But why would any opera-goer at home in Mozart and Puccini plunge headlong into an opera in Czech?

‘I think that an opera like Katya is something where the drama is so emotionally raw, and there is no concession made to the idea of “operatic theatre”,’ explains Ed. ‘I find that everything in Katya is so emotionally direct. The gorgeous outpouring of emotion, the violence of how Kabanicha sings to her daughter-in-law. It should feel like – I’m not going to say it’s like a play, because that does the music a disservice – but it should feel as if you’ve got your finger on the drama every single moment. That’s what Janáček does so extraordinarily.

‘Non-musician friends of mine who’ve been to see a Janáček opera find it’s the drama that they take from it. They might feel a little bit disengaged from the artifice of some of the older opera forms, the Verdi, the Mozart, but not from this.’

‘I defy anyone to come and not be emotionally drawn into this piece. You’re always on your toes about where he’s going. Janáček never allows the music to flatline.’ When I mention Covent Garden’s superb chorus, currently appearing in Verdi’s La Traviata and Tchaikovsky’s The Queen of Spades, Ed admits, ‘I wish Janáček had written more for the chorus!’


'From the House of the Dead', the Royal Opera House's most recent Janáček production, in 2018. Photo: Clive Barda

By the time we meet he has not yet rehearsed with the accomplished Orchestra of the Royal Opera House. ‘It’s that first-day-of-school feeling every time,’ he laughs, looking back at other appearances with historic institutions, such as the Leipzig Gewandhaus or Chicago Symphony Orchestra, on his international circuit.

Beyond Katya Kabanova there are other London appearances to be announced, including one opera in concert, a form growing in popularity, and a feature of his Bergen programming too. The opera with no set or costumes makes special demands on an audience. ‘We have a very sophisticated audience in London that creates its own stage pictures from a stage performance,’ he observes. ‘There’s space for hearing the music and for using your own fantasy to create the whole opera.’

One of Ed’s proudest achievements was a production of Wagner’s Die Meistersinger for ENO in his last season there. Directed, like the new Katya Kabanova, by Richard Jones, it was widely praised musically, dramatically and visually, and expressed movingly the importance of there arts to articulating the human condition, and the vast contribution made to them by Germany and German people. The production pre-dated by 18 months the Brexit referendum, but was prescient in restating the sometimes forgotten debt to Germany of British culture. ‘Richard Jones is someone I love working with,’ says the conductor.
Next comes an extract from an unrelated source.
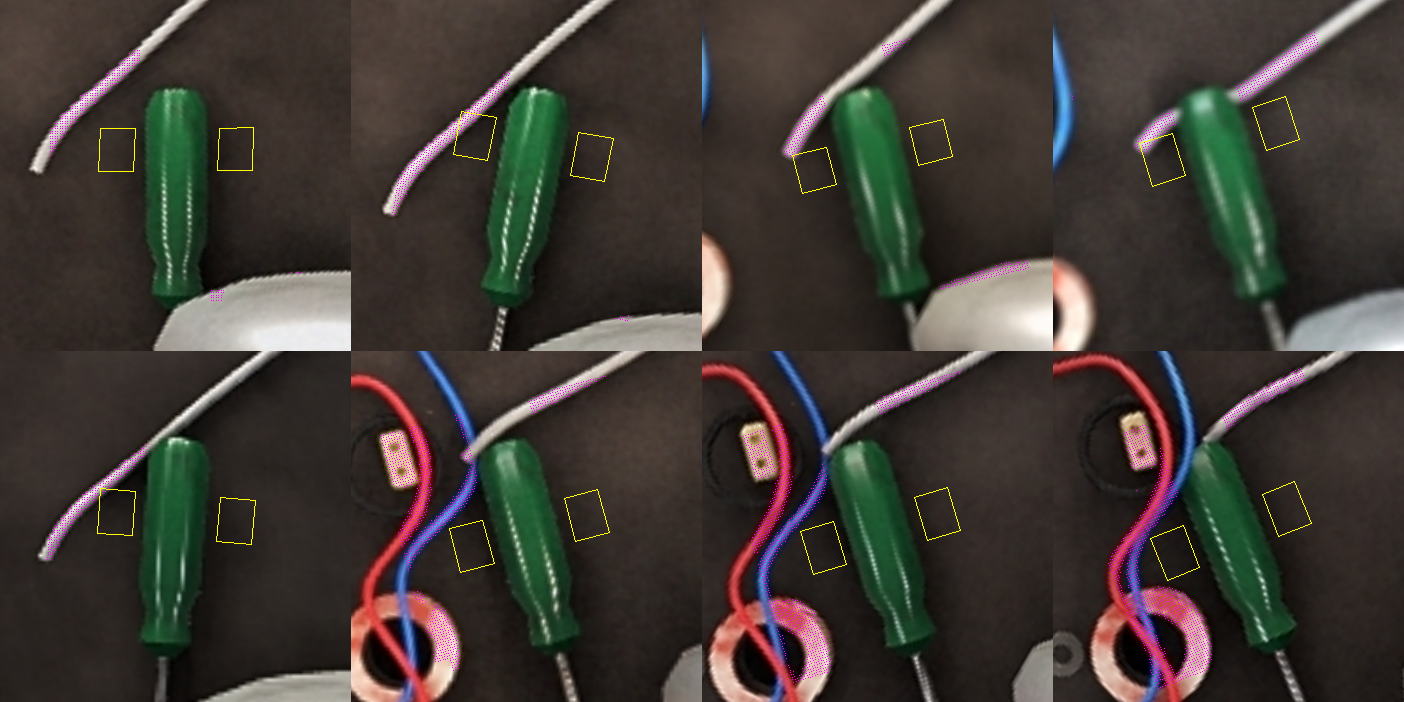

(Culture Whisper to ENO: please can we see this Meistersinger again?)

Ed grew up in Gloucester and, after a music scholarship to Eton, he studied at Cambridge and the Royal Academy of Music; his own eight-year-old son is moving soon to a London school with good music. ‘He does piano nicely, a bit of cello, a bit of trumpet [his mother is trumpeter Alison Balsom], but we’re very low key with it, we’re really unpushy with it.’

While we lament the loss of music from British schools, it seems that Norway has its problems too.

‘There are the same issues there. Music has also vanished from the core curriculum there. In Bergen we have a series called Be Inspired, where lots of young schoolchildren come into the hall and listen to our music. The idea is that classical music can exist in everyone’s psyche from an early age.

‘With educational work in London you can really only scratch the surface, but there’s something attractive to me about a civic orchestra looking after its community like that.’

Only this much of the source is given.